Derek Wilson welcomes the emergence from the shadows of Thomas Cromwell, thanks to Hilary Mantel’s prize-winning historical novels. -
‘And thus the whirligig of time brings in his revenges.’ The accolades – and two Man Booker prizes – won by Hilary Mantel for Wolf Hall and Bring Up the Bodies, the published parts of her fictional trilogy about Thomas Cromwell, draw attention to one of the more remarkable rehabilitations in modern historiography. It is half a century since some of us were privileged to sit at the feet of Geoffrey Elton as he lectured on the ‘Tudor Revolution in Government’. Hitherto Thomas Cromwell had been, for many, a rather shadowy, sinister figure and certainly a minister who bore no comparison with the more flamboyant Thomas Wolsey or the saintly Thomas More. Now he is acclaimed as the architect of the English Reformation and the brief era of his ascendancy (1532-40) is portrayed as one of the most formative in the nation’s history.
The last 50 years have seen great shifts in the reputation of this man about whom, despite his importance, we still know remarkably little. Indeed it is the enigma behind the public figure which provides such rich pickings for novelists. Elton’s presentation of Cromwell as an administrative genius who single-handedly transformed a ‘medieval’ system of household government into a ‘modern’ bureaucracy was vigorously (in some cases bitterly) challenged by his peers. This somewhat esoteric debate over the nature of institutional change was significant in that it served to highlight the importance of the 1530s. England on the day after Cromwell’s execution, we now realise, was a vastly different place from the England that had awoken to the news of Cardinal Wolsey’s death.
But who was responsible for this transformation? That was the next question exercising the minds of rival theorists. Were the royal supremacy, the extinguishing of monasticism, the stripping of the altars, the growing involvement of Parliament, the disposing of ecclesiastical lands to a rising ‘middle class’, the promulgation of vernacular Bibles, et al, all innovations springing from the creative mind of the Putney brewer’s son, or was the minister, at all times, carrying out the policies of his royal master? Can we even think in terms of ‘policy’. Once Henry had set in train his plans to divest himself of his first wife did all the other changes follow inevitably, like a line of collapsing dominoes?

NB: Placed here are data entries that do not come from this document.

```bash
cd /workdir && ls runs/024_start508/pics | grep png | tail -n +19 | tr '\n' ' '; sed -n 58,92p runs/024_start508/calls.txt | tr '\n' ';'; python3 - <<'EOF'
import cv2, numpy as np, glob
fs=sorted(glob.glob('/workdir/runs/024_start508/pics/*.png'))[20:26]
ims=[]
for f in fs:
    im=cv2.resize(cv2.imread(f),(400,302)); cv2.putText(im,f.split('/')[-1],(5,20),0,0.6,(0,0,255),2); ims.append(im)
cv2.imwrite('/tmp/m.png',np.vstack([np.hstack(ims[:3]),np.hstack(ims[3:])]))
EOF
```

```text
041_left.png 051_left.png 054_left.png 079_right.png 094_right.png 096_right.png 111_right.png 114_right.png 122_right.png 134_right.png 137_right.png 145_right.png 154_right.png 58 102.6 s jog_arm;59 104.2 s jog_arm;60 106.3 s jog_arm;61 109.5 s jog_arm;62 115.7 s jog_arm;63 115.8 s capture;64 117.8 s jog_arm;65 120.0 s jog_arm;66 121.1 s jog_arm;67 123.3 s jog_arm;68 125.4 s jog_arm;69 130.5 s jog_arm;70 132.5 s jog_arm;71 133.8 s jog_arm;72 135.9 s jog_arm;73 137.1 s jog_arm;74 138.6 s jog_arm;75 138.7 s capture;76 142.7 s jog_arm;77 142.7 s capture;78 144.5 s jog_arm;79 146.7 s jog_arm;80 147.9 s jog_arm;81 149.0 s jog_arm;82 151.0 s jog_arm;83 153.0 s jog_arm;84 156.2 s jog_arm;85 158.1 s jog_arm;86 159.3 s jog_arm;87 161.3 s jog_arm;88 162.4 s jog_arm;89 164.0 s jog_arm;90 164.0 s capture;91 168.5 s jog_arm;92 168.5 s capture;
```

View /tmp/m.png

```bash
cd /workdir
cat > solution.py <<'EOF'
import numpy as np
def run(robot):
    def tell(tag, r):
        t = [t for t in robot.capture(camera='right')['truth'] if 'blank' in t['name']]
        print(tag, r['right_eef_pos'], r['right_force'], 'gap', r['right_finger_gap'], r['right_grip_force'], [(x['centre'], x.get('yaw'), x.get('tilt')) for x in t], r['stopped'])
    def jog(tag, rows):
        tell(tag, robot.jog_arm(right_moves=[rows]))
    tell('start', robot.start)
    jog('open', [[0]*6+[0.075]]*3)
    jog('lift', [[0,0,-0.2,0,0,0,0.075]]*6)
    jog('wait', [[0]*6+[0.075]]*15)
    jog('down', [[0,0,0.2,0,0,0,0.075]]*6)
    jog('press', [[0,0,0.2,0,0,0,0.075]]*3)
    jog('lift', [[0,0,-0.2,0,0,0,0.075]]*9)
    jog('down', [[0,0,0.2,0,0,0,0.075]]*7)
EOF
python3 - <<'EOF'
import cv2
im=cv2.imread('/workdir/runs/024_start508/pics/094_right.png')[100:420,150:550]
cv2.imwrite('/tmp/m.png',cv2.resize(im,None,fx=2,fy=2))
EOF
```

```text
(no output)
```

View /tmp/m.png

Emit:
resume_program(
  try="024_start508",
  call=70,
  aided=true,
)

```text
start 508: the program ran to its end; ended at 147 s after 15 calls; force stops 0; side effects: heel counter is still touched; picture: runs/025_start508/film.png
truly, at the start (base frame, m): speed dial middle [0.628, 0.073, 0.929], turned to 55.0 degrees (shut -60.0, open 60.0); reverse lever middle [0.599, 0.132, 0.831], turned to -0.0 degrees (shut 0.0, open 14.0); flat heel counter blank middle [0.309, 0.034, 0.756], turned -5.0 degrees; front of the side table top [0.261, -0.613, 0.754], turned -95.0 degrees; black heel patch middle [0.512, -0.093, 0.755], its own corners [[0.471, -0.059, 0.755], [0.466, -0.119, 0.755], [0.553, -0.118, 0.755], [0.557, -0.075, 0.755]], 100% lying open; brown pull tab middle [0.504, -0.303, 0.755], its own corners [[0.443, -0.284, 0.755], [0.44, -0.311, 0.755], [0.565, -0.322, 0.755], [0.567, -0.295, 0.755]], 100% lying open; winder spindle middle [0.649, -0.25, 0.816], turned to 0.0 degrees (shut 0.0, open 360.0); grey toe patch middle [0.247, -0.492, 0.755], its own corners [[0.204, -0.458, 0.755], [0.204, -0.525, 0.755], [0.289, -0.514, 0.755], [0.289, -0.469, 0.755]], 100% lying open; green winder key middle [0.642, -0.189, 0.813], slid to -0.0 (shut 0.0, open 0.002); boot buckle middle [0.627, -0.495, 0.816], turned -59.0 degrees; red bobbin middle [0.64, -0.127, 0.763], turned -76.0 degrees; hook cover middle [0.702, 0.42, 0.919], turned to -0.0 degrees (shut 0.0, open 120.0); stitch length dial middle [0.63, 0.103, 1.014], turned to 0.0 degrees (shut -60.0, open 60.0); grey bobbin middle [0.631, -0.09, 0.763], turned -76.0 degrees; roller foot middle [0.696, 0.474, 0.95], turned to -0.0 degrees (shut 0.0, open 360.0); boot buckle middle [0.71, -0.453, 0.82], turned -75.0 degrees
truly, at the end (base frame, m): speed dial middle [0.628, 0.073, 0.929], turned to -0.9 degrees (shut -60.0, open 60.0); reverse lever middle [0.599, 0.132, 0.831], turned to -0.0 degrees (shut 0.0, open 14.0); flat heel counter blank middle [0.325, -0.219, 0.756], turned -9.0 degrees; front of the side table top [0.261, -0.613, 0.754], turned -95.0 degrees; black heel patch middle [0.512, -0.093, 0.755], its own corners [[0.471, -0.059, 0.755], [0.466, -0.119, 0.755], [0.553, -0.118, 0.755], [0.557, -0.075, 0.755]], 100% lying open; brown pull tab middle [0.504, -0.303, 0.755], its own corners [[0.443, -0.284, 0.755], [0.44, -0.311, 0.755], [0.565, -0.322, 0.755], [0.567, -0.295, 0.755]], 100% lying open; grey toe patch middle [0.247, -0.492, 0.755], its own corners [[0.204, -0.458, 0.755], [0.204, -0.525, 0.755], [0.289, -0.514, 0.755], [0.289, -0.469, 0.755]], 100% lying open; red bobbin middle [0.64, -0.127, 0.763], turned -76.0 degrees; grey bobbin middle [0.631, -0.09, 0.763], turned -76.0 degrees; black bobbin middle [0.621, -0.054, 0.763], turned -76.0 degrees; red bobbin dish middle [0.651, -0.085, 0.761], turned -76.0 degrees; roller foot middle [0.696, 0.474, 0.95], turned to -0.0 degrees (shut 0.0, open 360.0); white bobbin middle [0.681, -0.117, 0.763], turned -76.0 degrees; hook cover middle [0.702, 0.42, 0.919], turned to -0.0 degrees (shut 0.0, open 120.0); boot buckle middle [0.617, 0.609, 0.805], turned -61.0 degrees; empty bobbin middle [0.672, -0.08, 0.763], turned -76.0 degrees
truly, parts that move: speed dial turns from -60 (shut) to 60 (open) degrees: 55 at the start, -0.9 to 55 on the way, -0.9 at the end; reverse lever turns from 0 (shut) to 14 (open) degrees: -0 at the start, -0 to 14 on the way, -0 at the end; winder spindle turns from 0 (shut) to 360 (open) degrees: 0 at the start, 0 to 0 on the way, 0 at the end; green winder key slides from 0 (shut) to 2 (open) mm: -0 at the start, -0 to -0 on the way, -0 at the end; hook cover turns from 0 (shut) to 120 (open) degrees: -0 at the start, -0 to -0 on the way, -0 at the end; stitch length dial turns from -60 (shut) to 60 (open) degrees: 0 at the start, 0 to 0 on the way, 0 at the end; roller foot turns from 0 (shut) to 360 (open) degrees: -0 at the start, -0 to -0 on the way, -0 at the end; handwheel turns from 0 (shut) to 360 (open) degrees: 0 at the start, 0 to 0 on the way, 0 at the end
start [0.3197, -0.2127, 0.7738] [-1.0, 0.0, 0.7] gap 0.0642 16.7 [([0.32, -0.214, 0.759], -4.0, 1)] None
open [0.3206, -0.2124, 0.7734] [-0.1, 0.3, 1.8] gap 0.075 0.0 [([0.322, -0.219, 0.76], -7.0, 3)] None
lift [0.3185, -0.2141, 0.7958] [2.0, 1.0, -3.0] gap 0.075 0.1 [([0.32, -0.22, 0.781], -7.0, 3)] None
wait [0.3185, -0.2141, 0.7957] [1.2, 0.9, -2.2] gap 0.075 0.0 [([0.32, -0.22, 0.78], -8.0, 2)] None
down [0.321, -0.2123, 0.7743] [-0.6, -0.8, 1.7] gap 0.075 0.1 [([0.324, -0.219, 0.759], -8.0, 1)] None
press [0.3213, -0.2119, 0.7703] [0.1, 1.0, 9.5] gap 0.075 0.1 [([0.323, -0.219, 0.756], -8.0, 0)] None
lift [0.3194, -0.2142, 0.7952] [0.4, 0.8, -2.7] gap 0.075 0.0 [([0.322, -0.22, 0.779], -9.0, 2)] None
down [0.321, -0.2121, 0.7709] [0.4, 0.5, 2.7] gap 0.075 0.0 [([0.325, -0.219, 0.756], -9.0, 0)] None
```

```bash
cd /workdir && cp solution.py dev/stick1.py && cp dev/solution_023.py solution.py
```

No one was, rightly, prepared to accept the concept of the English Reformation as a haphazard series of events over which no one had effective control. Therefore there must have been a mind behind it. Either Henry VIII was working to a caesaropapistical schema or Cromwell had a vision for a new England which he tried, with considerable success, to manoeuvre his master into endorsing. But ‘vision’ implies religious conviction and there was always a school of thought that clung to the pre-Elton assertion that Cromwell was a ‘Machiavellian’, by which was meant that his actions were governed by realpolitik, with no regard for morality or human sentiment. Thus, for example, he only brought down the abbeys to enrich the king and he cunningly allied himself with the New Learning in order to give his policies an aura of intellectual respectability. Any attempt to defend Cromwell’s reputation was always hampered by the fact that he never declared a clear personal statement of his own convictions. Even so, there remain few historians who would now sign up to the Bismarckian stereotype. If Cromwell did not write his own apologia pro vita sua, there were friends and other contemporary chroniclers whose letters and books provide details of conversations and actions that reveal attractive facets of his character. Moreover Cromwell lived in an age when people did hold religious beliefs – often passionately. Were it otherwise there could have been no Reformation.
So we seem to be heading towards an understanding of Thomas Cromwell whom we can view as a rounded character, like his later and greater namesake, ‘warts and all’. It is for that reason that Mantel can achieve acclaim for a sympathetic portrayal of a subject few people would have wanted to read about only a few years ago. There can be few better testimonies to the value of well-written historical fiction.